Yury G. Kudryashov (May 17 2020 at 09:00):

If we have f : α → β not f : Π x, β x, then what's wrong with extending f to a total function?

Reid Barton (May 17 2020 at 09:00):

Like, it works in this one specific case of non-dependent functions with no conditions.

Reid Barton (May 17 2020 at 09:00):

In this case, nothing is really wrong (but you still need some ugly if to extend).

Reid Barton (May 17 2020 at 09:03):

Surely you'll want a germ of a section of a bundle or something eventually anyways, and a germ of a function is just a special case of that

Yury G. Kudryashov (May 17 2020 at 09:05):

I think that it makes sense to use eventually_equal in more lemmas anyway.

Yury G. Kudryashov (May 17 2020 at 09:09):

I don't want to think about dependent germs right now.

Yury G. Kudryashov (May 17 2020 at 09:10):

They should come with some tactics that will allow us to write proofs with rw/simp without starting with filter_upwards.

David Wärn (May 17 2020 at 09:11):

But even for non-dependent functions, you might want germs of "partial functions that are eventually defined"? Wouldn't it make sense to use this definition also for filter.filterprod?

Reid Barton (May 17 2020 at 09:12):

For some reason the ultraproduct traditionally isn't defined this way, I think.

Reid Barton (May 17 2020 at 09:15):

oh, maybe I'm wrong!

Reid Barton (May 17 2020 at 09:17):

Okay yes, I had misremembered.

Reid Barton (May 17 2020 at 09:18):

It doesn't make a difference up to isomorphism if the object is nonempty.

Reid Barton (May 17 2020 at 09:18):

But Lean doesn't work up to isomorphism, so...

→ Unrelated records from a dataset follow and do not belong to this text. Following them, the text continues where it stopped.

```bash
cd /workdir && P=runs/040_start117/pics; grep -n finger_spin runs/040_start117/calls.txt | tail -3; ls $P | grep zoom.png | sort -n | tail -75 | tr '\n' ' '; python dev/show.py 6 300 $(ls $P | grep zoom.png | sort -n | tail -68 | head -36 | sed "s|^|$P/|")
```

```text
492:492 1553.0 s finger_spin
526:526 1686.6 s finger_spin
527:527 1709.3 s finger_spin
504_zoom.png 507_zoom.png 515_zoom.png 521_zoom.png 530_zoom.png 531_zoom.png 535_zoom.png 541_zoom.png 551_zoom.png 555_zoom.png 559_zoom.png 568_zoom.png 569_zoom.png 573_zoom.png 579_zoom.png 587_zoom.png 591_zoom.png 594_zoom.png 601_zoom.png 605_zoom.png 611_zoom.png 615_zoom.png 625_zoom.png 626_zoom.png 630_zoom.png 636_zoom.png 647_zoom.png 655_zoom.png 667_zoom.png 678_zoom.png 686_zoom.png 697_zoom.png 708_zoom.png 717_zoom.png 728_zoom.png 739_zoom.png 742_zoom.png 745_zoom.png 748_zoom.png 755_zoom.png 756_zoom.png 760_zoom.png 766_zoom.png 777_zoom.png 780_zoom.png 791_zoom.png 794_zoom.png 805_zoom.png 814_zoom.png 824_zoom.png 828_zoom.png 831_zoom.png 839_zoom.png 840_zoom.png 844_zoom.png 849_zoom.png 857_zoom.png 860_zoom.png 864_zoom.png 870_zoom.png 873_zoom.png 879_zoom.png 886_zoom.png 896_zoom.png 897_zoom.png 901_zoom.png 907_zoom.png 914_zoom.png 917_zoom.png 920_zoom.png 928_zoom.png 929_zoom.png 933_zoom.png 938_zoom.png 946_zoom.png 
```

Reid Barton (May 17 2020 at 09:19):

Thanks Yury for pointing out the connection to germs, by the way. This is something I "knew, but didn't know I knew".

David Wärn (May 17 2020 at 09:37):

This sort of thing should show up also in measure theory. The statement of Fubini already needs "partial functions defined almost everywhere", I think

Patrick Massot (May 17 2020 at 09:54):

Yury G. Kudryashov said:

I've just noticed that we have order/filter/filter_product. If I read the definitions correctly,

  • local notation ∀* binders , r:(scoped p, filter.eventually p φ) := r is the same as ∀ᶠ but with a fixed filter.
  • filter.bigly_equal means that two functions are eventually equal. We have this assumption in many lemmas, probably it deserves a notation (=ᶠ[at_top]?); this notation can be also useful to implement calc syntax for is_O/is_o;
  • filter.filterprod is what I know as the germ of a function at a point (if filter is nhds).

What do you think about me making the following changes:

  • drop local notation, use ∀ᶠ instead;
  • rename bigly_equal to eventually_equal, introduce a notation (possibly localized);
  • rename filter.filterprod to filter.germ; or should germ take two filters and assume tendsto so that we can compose them?

I was pinged here, but have nothing to do with this file. This is all about non-standard analysis non-sense. I don't think this is used anywhere else. And leanproject confirm this file is imported only by data.real.hyperreal which is not imported anywhere.

Patrick Massot (May 17 2020 at 09:54):

But what you describe indeed seems useful.

Patrick Massot (May 17 2020 at 09:57):

David Wärn said:

So filter.filterprod is the "space of germs", right? The elements are germs of functions

If this is true then the name we currently use is very unfortunate.

Reid Barton (May 17 2020 at 10:00):

They aren't literally germs in the usual sense in general-- a filter on nat is usually not a neighborhood filter of any point of nat.

Reid Barton (May 17 2020 at 10:01):

They are more like germs at points of the Stone-Cech compactification, at least if the filter is an ultrafilter.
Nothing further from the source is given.